El 9 de julio de 1816, los representantes de las provincias unidas, “en nombre y por autoridad de los pueblos, declararon su voluntad de independencia de los reyes de España y de toda otra dominación extranjera. Desde ese momento y no sin discusiones y luchas, nuestra Patria fue una Nación libre e independiente y comenzó su camino de constituirse tomando decisiones soberanas. La bellísima declaración del Congreso de Tucumán, compromete a los firmantes “al cumplimiento y sostén de esta su voluntad, bajo el seguro y garantía de sus vidas, haberes y fama”.

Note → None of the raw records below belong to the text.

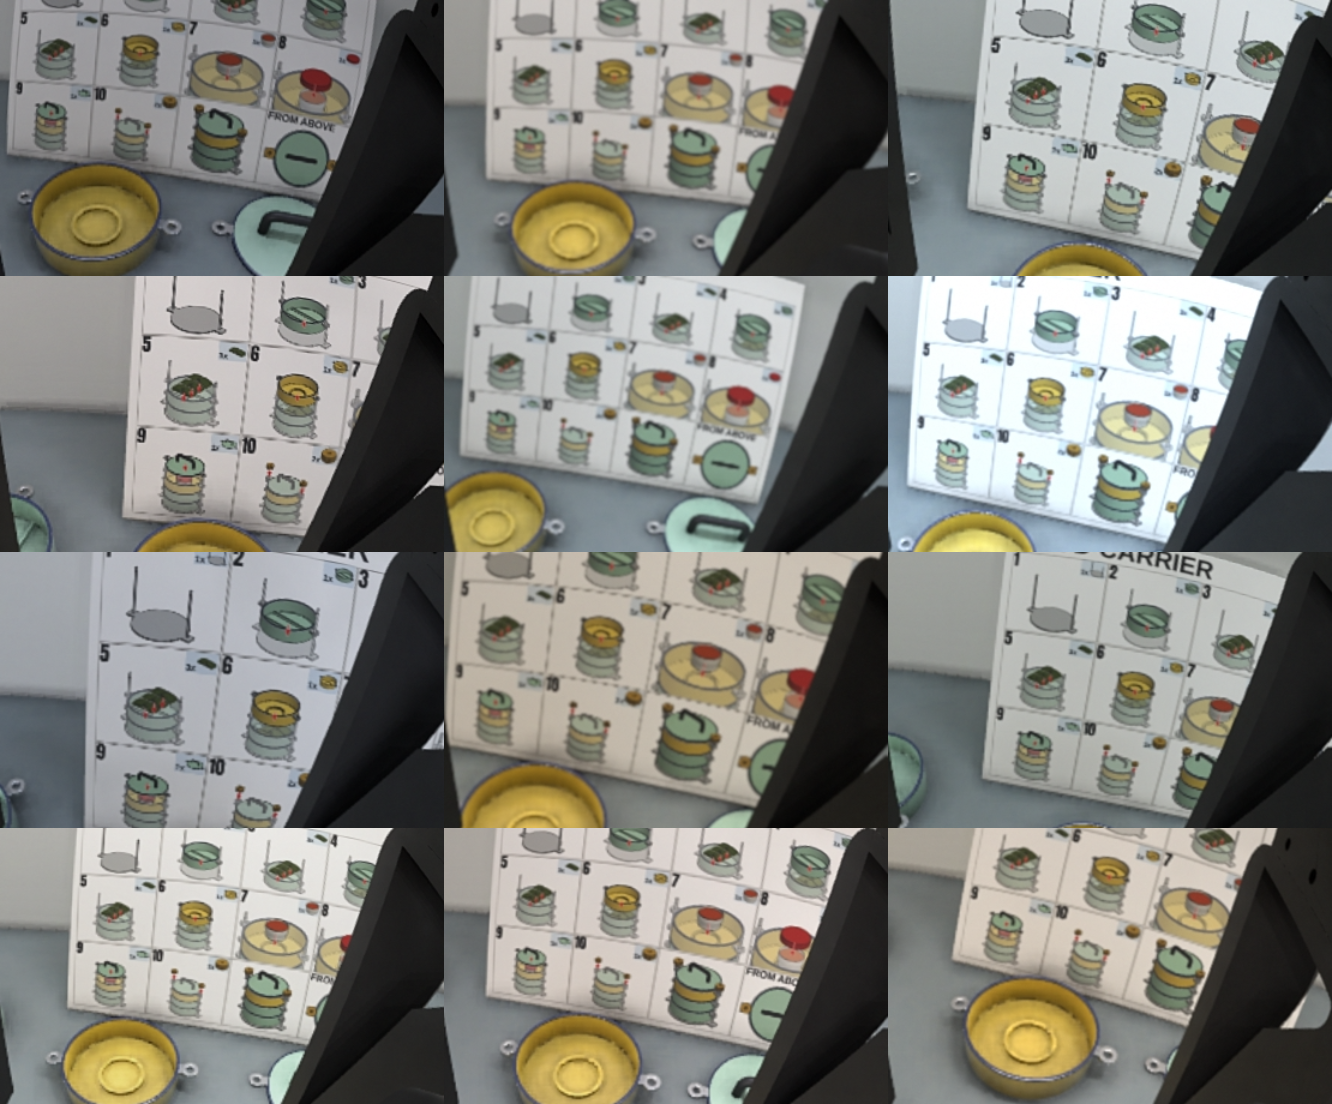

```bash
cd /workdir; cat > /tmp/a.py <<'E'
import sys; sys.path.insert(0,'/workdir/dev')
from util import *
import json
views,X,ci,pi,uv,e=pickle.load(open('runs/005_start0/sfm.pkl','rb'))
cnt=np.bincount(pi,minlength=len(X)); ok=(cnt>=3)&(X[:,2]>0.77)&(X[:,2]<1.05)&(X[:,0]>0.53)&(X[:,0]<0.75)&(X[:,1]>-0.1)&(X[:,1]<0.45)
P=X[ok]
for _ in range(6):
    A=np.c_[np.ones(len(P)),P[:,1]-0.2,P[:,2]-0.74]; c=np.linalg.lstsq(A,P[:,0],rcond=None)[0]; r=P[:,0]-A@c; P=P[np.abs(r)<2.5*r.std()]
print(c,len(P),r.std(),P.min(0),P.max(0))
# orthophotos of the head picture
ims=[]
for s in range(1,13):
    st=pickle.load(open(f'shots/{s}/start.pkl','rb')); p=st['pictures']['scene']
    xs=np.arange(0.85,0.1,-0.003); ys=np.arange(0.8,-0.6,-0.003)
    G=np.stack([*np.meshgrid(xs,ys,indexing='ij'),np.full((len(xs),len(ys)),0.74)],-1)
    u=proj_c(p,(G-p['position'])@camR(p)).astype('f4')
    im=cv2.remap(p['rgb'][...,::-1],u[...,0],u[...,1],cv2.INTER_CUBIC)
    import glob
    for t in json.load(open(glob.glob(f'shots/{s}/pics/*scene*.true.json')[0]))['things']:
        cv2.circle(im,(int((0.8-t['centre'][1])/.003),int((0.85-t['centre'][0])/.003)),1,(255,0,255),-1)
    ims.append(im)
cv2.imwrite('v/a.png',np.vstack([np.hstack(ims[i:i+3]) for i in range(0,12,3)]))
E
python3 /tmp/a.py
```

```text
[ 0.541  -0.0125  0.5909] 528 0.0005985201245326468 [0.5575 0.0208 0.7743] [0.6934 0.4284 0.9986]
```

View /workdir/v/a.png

Mucha agua ha pasado bajo el puente. No viene al caso incursionar en lugares comunes del devenir de nuestra rica historia, aludiendo a los muchos y variados sucesos que acreditan valentía y responsabilidad por parte del pueblo argentino para “sostener” esa voluntad de ser libres e independientes de toda dominación extranjera. Un verdadero mandato estampado con la firma en el acta del Congreso de Tucumán y con la sangre y el testimonio de sucesivas generaciones de argentinos: cumplir y sostener en el tiempo, en cada tiempo, la voluntad política popular de ser Nación. Tampoco relataremos las defecciones de algunos de los “representantes” de ese pueblo, ya sea por olvidar que lo son o, directamente, por elegir ser personeros de otros intereses, poniendo gravemente en riesgo el verdadero sentido de la independencia.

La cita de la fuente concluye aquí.